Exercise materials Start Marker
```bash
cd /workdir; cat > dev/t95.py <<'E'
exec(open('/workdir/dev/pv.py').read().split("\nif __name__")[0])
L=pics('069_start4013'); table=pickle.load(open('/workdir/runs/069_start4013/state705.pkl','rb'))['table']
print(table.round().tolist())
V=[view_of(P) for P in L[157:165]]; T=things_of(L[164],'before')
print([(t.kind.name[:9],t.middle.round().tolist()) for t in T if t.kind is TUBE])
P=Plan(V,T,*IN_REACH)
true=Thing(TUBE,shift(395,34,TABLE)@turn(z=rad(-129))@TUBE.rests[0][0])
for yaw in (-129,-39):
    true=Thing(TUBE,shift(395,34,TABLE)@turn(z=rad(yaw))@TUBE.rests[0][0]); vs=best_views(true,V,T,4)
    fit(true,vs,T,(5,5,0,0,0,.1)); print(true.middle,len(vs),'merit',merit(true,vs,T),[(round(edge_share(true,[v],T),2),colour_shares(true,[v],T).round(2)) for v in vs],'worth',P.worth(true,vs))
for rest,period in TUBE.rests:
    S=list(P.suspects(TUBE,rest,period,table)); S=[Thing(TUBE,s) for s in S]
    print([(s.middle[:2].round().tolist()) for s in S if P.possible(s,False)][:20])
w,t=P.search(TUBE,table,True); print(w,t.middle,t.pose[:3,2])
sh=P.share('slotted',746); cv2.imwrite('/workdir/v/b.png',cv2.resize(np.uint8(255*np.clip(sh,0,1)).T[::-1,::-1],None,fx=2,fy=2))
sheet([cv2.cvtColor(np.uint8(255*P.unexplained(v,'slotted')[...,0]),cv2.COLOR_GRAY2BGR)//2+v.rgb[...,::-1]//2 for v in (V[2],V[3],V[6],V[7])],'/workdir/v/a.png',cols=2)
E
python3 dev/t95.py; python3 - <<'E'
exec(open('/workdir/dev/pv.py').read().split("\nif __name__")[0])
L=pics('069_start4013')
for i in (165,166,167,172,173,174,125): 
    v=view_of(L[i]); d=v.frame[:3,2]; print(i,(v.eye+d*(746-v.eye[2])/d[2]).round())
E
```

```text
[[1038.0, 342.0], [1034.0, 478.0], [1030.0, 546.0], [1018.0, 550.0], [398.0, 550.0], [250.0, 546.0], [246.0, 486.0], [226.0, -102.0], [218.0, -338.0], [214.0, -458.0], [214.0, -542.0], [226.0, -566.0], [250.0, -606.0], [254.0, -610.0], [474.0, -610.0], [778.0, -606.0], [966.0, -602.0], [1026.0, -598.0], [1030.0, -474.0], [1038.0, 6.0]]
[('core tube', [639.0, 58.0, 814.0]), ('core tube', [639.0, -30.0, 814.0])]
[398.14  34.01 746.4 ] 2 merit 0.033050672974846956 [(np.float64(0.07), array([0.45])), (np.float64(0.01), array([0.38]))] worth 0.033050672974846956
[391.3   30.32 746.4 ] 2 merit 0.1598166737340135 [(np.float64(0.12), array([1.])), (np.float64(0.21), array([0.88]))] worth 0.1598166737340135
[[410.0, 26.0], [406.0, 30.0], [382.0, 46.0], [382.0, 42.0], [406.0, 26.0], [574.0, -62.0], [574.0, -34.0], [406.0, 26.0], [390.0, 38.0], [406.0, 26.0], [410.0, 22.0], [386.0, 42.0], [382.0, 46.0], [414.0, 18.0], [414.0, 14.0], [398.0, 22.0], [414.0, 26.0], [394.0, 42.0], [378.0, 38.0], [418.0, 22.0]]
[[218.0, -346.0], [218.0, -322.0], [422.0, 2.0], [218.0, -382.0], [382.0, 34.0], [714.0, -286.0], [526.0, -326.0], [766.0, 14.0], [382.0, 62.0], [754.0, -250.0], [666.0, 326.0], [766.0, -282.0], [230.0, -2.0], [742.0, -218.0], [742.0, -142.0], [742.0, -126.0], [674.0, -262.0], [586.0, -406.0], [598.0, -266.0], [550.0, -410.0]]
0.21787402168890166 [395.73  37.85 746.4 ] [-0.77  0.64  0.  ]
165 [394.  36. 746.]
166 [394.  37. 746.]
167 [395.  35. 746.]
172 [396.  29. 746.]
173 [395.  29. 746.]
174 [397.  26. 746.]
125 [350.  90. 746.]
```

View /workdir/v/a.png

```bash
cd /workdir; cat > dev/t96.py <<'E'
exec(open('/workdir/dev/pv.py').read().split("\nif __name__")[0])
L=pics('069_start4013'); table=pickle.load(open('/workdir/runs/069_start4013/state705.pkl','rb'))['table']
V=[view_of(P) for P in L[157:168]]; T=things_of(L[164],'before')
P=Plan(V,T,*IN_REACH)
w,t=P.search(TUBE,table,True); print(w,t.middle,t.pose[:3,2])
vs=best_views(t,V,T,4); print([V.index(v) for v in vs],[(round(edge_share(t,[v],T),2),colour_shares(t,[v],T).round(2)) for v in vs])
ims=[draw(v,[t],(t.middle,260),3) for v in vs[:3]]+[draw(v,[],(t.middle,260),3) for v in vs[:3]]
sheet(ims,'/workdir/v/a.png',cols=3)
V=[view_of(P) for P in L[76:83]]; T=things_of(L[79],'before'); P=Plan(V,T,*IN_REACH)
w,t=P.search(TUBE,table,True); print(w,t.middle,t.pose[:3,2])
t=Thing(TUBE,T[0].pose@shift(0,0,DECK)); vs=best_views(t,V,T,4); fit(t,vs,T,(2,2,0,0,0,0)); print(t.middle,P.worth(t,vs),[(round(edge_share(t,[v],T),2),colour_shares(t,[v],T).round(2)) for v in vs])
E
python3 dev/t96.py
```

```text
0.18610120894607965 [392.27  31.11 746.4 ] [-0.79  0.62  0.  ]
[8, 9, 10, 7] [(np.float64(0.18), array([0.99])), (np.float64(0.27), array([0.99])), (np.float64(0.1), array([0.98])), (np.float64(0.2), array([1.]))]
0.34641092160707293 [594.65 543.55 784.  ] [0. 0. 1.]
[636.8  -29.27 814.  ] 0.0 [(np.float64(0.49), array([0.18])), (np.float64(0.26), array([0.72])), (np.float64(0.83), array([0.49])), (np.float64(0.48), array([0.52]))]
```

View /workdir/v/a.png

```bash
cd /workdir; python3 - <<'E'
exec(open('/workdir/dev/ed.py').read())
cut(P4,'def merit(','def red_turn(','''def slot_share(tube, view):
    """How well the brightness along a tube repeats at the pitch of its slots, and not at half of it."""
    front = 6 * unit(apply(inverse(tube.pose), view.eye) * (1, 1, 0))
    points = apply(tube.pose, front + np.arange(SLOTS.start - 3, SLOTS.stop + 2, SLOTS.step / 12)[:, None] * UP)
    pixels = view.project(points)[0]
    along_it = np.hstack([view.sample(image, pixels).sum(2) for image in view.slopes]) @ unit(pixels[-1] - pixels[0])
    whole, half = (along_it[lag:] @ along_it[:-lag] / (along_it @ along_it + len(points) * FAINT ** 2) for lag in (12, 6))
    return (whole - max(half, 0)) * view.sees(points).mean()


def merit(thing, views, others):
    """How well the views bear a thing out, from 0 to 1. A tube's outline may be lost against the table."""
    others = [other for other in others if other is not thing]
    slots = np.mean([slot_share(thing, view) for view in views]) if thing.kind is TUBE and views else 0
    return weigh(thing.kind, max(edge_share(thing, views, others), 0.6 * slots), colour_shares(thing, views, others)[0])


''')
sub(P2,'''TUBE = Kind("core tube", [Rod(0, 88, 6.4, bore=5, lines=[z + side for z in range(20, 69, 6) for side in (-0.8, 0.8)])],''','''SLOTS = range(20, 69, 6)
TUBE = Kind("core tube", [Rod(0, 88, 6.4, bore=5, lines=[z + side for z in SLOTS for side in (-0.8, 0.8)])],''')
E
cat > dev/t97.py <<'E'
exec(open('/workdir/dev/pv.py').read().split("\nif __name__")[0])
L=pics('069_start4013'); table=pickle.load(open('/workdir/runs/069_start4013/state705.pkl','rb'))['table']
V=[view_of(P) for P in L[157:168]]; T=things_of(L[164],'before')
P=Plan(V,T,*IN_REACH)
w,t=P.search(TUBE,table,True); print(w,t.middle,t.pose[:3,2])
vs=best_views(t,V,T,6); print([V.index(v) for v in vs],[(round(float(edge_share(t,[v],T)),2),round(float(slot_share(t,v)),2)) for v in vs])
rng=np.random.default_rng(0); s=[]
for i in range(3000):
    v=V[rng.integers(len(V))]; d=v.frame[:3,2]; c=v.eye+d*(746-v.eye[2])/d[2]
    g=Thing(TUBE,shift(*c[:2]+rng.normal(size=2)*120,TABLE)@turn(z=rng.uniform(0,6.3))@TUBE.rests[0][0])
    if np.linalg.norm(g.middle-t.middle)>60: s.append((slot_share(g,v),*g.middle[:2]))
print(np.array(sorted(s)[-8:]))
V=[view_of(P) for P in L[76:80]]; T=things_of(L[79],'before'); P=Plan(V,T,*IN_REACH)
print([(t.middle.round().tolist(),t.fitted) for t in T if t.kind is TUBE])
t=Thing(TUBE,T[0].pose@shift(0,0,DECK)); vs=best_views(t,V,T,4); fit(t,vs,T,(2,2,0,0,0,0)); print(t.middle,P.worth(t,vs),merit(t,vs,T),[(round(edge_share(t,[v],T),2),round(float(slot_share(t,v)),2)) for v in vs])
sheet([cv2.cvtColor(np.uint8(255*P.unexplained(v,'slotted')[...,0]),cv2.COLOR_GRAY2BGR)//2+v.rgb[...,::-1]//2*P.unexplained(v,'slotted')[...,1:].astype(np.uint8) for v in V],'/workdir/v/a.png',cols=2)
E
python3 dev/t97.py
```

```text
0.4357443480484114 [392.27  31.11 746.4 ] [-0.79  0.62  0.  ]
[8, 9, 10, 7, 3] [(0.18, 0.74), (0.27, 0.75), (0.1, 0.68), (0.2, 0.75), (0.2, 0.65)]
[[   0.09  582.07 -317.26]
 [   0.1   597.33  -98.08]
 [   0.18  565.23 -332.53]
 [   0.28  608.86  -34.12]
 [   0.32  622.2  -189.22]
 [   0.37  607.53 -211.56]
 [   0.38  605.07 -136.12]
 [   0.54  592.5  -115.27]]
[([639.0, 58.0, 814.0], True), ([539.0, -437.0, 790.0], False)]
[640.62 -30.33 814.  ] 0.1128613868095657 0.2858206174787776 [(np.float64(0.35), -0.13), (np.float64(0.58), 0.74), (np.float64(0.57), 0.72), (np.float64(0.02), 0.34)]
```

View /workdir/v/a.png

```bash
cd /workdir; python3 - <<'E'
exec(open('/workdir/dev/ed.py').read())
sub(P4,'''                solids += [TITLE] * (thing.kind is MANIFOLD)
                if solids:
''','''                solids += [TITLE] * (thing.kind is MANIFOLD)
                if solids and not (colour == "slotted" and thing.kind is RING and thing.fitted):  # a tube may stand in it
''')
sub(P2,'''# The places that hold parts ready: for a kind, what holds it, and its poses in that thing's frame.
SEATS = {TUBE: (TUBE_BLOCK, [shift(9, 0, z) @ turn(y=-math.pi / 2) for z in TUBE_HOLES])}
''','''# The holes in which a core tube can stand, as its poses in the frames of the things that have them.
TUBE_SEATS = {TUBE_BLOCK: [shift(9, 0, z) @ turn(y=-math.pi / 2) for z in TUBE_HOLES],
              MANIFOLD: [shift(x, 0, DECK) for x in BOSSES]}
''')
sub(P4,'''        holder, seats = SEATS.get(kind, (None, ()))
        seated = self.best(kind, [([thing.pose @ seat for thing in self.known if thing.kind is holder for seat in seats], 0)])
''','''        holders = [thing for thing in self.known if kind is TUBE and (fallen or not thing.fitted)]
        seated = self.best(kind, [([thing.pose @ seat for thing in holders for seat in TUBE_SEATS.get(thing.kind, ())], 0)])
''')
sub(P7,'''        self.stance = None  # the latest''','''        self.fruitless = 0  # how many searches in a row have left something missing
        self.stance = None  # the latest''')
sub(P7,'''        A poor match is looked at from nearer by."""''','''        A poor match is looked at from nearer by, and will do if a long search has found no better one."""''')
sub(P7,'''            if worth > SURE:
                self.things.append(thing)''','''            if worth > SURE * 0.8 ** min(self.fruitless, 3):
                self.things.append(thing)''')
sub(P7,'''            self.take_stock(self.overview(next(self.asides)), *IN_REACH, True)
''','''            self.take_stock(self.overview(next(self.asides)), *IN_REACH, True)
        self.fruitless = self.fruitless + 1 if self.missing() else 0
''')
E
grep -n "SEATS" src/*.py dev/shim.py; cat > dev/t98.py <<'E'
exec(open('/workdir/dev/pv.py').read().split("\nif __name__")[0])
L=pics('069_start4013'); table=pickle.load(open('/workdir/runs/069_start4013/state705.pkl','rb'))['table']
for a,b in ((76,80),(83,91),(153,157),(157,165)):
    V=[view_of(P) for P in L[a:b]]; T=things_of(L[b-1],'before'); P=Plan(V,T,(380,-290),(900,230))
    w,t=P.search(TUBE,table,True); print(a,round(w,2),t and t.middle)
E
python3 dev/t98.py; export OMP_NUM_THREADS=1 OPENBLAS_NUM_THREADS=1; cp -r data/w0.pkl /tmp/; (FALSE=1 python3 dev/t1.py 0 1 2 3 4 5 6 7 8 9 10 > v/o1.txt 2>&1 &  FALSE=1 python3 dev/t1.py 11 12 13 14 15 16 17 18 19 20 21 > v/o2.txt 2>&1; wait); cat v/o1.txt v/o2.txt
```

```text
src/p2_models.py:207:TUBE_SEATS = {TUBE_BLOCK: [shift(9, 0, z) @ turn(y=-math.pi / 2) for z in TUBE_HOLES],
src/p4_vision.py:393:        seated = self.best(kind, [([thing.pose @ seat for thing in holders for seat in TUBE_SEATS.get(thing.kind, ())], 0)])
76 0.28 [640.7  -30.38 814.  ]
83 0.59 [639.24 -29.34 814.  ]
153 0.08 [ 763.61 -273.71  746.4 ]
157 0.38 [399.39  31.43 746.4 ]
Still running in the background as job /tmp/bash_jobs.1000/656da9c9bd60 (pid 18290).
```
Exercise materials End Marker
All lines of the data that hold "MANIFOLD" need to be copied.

sub(P4,'''                solids += [TITLE] * (thing.kind is MANIFOLD)
''','''                solids += [TITLE] * (thing.kind is MANIFOLD)
              MANIFOLD: [shift(x, 0, DECK) for x in BOSSES]}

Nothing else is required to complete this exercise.